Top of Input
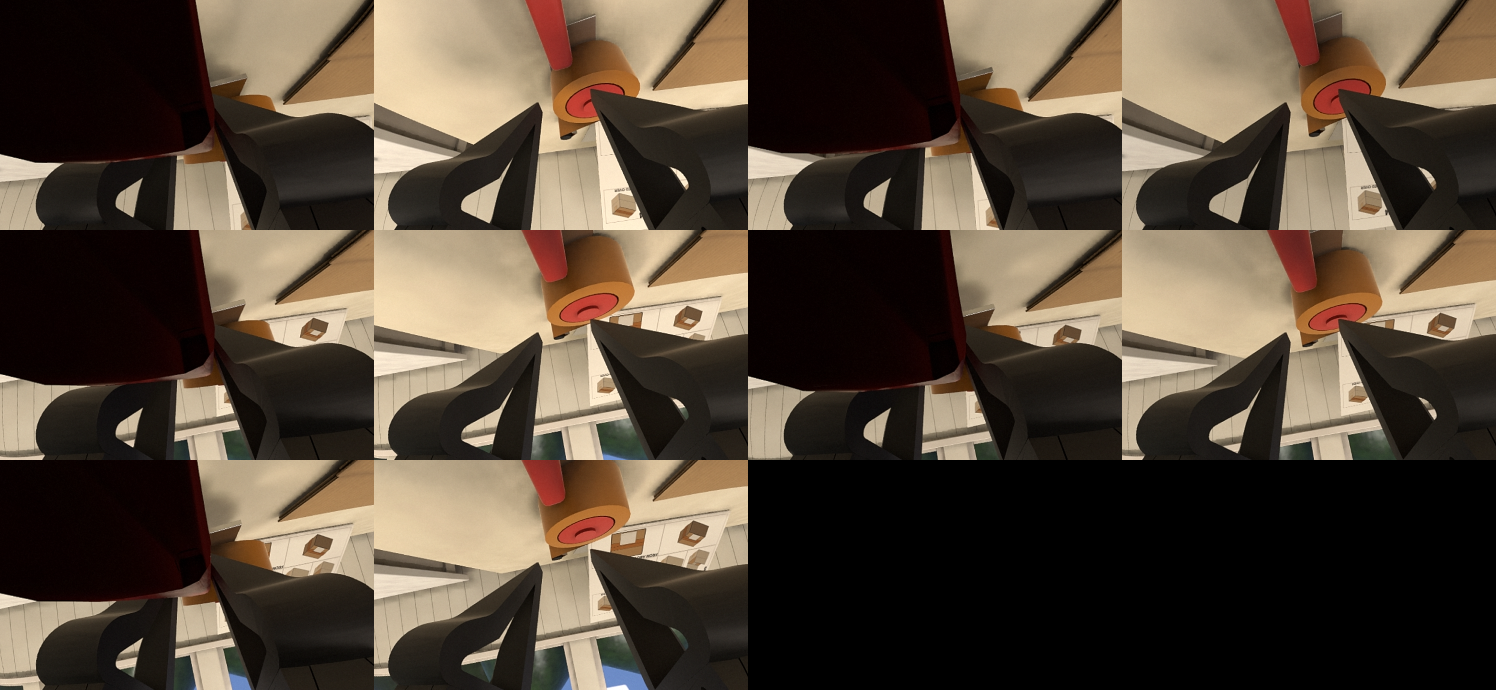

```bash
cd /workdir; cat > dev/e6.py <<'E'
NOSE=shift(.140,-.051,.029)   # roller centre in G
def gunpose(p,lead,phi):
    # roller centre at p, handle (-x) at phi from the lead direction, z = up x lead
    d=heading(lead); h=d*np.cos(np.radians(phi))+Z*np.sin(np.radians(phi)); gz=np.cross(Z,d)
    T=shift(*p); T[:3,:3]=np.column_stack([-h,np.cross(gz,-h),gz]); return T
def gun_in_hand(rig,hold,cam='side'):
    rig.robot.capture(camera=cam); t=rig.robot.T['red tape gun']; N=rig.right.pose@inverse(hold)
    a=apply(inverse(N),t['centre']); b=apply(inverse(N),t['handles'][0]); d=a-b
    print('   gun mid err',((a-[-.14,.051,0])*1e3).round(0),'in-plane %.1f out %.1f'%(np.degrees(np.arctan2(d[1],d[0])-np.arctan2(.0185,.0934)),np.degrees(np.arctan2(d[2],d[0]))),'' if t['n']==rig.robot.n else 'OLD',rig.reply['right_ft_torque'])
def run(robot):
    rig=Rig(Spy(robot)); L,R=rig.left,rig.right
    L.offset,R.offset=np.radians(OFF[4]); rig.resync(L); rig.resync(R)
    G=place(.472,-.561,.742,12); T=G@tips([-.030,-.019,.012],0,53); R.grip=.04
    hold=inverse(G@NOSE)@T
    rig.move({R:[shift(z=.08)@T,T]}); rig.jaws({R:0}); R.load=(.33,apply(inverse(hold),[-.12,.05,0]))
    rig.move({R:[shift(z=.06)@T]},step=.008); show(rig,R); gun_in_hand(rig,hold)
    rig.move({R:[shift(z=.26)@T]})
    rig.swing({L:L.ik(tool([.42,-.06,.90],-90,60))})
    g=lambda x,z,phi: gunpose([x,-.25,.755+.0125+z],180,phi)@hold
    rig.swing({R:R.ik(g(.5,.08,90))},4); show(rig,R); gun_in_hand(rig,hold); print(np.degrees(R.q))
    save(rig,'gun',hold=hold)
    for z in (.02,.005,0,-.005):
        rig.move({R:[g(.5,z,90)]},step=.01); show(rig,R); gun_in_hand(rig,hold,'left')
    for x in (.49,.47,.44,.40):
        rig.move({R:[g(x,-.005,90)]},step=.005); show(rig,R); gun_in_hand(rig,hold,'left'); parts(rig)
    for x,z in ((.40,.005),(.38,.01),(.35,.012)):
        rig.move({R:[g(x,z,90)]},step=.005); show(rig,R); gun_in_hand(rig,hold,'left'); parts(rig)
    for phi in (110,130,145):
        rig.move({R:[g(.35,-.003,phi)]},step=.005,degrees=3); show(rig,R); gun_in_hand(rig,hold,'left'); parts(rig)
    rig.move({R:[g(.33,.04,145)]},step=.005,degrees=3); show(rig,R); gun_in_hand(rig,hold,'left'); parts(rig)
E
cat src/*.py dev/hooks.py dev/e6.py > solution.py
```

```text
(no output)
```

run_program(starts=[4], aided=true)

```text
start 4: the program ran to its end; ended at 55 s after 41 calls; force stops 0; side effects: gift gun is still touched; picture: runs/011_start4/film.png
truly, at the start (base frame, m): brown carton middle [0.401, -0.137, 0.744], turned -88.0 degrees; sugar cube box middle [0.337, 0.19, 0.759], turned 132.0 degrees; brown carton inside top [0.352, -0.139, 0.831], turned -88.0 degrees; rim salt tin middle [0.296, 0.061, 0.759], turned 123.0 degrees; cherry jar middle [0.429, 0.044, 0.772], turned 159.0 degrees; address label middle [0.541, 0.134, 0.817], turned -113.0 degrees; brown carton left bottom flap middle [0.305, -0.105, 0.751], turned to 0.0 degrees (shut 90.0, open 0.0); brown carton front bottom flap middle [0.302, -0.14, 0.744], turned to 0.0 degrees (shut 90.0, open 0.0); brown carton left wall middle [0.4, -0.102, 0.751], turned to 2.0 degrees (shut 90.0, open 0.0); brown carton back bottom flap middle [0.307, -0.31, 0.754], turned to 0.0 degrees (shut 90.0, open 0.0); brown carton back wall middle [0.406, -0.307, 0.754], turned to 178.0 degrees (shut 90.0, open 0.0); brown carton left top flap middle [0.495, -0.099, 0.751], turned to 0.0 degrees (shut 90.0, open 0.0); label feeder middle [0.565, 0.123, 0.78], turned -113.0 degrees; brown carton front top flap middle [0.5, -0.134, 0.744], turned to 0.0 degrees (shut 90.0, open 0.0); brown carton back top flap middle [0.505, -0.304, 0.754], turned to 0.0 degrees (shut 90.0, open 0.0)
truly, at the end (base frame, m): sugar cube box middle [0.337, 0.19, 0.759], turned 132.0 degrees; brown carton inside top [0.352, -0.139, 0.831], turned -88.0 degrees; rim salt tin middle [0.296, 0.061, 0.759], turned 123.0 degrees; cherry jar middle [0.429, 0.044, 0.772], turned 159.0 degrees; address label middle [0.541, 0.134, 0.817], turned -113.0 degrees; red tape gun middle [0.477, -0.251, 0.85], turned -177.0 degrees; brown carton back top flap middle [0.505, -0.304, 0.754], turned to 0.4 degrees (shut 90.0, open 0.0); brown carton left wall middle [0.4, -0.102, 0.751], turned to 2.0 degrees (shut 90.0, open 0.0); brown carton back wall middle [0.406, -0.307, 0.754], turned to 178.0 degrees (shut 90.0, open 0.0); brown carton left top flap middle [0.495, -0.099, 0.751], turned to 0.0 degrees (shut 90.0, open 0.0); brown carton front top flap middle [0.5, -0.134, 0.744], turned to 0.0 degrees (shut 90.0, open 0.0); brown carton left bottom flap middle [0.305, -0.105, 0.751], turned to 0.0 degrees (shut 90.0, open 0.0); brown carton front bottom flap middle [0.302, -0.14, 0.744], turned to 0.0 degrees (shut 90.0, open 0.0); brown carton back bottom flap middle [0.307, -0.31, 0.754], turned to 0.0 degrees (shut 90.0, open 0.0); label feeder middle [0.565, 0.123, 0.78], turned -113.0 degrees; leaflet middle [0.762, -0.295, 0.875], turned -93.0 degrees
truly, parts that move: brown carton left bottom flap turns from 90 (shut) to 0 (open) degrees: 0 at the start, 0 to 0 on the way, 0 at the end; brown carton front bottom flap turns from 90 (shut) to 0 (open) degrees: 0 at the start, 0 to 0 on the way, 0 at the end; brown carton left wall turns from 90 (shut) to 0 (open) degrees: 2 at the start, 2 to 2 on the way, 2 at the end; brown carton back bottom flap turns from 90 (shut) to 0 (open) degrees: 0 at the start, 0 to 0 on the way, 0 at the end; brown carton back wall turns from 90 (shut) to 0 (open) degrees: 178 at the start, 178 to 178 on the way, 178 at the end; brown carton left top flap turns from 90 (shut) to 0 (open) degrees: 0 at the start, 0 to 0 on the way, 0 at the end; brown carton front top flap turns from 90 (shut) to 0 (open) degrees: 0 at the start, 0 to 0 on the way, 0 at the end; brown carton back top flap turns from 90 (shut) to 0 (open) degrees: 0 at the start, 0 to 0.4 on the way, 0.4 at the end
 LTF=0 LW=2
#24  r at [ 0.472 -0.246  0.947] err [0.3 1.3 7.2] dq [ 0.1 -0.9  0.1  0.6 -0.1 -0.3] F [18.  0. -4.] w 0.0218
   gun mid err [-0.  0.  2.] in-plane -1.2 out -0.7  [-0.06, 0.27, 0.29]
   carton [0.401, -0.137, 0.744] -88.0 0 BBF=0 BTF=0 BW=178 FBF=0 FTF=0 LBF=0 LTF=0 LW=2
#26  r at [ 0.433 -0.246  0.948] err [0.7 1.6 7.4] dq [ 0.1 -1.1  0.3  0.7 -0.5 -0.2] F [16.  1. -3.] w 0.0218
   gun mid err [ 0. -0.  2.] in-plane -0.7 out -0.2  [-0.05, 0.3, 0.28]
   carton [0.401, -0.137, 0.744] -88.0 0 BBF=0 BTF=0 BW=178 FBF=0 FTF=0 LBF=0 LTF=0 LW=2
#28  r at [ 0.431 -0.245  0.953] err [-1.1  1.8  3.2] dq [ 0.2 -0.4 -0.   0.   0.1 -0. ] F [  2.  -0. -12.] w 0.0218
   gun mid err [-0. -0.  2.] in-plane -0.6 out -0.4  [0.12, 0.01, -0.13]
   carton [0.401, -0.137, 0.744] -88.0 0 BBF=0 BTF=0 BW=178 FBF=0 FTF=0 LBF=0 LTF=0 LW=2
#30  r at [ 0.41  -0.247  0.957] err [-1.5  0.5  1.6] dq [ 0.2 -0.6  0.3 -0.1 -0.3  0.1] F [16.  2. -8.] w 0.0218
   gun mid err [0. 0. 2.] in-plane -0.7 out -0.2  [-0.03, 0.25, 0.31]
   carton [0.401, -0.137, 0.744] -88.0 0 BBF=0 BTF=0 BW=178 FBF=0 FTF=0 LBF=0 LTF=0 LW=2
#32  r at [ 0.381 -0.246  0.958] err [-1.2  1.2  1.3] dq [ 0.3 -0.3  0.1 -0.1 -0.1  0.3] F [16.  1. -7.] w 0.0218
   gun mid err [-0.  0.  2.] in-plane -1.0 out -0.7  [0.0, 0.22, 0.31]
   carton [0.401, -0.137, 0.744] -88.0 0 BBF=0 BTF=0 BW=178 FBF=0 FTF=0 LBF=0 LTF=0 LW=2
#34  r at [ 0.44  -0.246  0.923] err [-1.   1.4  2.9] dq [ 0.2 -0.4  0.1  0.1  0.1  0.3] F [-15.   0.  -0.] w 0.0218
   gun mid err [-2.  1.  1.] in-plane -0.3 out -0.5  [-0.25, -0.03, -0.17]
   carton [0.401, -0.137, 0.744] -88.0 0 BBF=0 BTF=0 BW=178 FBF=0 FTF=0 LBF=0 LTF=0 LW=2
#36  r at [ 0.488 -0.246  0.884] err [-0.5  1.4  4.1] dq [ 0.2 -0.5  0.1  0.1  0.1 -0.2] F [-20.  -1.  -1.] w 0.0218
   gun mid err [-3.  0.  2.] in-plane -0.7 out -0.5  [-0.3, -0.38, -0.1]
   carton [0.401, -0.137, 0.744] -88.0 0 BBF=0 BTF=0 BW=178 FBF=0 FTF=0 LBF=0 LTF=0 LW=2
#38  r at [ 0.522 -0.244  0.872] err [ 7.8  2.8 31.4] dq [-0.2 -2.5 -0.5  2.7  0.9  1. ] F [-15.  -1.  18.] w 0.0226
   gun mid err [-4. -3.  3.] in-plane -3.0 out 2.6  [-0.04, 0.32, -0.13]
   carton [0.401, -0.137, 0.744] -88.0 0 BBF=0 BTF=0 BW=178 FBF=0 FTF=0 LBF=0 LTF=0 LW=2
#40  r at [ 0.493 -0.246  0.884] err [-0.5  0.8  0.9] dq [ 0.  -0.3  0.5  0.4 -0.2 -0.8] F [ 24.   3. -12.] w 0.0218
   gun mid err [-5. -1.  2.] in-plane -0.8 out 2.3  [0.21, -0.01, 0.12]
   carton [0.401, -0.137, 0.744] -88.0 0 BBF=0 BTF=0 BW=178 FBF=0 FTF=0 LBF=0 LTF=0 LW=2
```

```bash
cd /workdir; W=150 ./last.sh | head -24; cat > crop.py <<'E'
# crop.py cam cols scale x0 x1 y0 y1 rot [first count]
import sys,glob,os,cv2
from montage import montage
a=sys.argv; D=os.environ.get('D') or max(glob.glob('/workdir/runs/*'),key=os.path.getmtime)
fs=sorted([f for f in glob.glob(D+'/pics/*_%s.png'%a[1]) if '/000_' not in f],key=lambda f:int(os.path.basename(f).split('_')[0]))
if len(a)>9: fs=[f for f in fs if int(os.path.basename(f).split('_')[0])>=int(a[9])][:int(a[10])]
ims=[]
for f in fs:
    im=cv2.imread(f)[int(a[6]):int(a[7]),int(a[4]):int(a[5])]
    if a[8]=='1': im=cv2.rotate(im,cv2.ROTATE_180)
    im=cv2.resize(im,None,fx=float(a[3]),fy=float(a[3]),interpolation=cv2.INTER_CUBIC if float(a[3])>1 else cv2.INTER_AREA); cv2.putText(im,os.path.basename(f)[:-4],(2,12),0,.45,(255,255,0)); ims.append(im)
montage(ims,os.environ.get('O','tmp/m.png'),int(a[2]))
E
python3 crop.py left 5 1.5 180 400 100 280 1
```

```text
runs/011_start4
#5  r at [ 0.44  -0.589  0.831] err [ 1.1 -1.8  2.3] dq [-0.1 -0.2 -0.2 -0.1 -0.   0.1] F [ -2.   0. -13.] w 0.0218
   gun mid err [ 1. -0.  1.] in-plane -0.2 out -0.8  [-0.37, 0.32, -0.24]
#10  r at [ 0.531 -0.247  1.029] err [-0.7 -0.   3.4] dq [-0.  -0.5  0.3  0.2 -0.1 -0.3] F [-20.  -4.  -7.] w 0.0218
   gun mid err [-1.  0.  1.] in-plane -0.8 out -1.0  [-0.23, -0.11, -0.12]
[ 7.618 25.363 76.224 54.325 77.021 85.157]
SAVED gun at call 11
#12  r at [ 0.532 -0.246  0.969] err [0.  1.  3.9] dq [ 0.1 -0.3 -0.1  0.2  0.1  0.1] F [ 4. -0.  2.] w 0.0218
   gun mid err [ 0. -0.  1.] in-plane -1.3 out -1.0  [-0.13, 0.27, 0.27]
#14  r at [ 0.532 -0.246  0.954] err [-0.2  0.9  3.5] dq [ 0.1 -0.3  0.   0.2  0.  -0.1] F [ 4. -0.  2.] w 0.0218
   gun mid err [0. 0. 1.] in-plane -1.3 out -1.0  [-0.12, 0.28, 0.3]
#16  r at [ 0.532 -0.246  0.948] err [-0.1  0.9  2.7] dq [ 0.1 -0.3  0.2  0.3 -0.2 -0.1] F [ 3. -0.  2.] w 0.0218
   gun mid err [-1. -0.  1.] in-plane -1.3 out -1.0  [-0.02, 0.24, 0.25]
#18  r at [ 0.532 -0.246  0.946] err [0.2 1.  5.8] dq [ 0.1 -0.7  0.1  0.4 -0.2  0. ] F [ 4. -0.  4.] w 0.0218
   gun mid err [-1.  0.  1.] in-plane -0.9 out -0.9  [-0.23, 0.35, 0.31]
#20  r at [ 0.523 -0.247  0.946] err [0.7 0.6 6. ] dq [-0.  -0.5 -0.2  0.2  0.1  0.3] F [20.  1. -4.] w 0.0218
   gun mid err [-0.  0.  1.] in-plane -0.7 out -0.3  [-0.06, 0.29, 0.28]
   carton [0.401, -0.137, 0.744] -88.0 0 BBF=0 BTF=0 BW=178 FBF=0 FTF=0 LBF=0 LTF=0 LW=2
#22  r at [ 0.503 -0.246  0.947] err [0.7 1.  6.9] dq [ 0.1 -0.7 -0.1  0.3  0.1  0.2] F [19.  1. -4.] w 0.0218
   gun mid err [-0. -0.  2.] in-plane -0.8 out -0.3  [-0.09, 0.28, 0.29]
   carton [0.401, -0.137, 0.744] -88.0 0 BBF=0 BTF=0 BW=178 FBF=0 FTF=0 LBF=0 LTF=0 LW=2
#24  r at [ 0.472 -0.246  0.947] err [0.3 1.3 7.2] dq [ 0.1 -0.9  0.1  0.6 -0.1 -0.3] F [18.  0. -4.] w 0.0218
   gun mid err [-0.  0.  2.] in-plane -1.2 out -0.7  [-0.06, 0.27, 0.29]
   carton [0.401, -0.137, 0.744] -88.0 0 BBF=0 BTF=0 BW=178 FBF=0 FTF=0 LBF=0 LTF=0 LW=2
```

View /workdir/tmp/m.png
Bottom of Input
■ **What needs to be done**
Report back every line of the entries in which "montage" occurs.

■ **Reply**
from montage import montage
montage(ims,os.environ.get('O','tmp/m.png'),int(a[2]))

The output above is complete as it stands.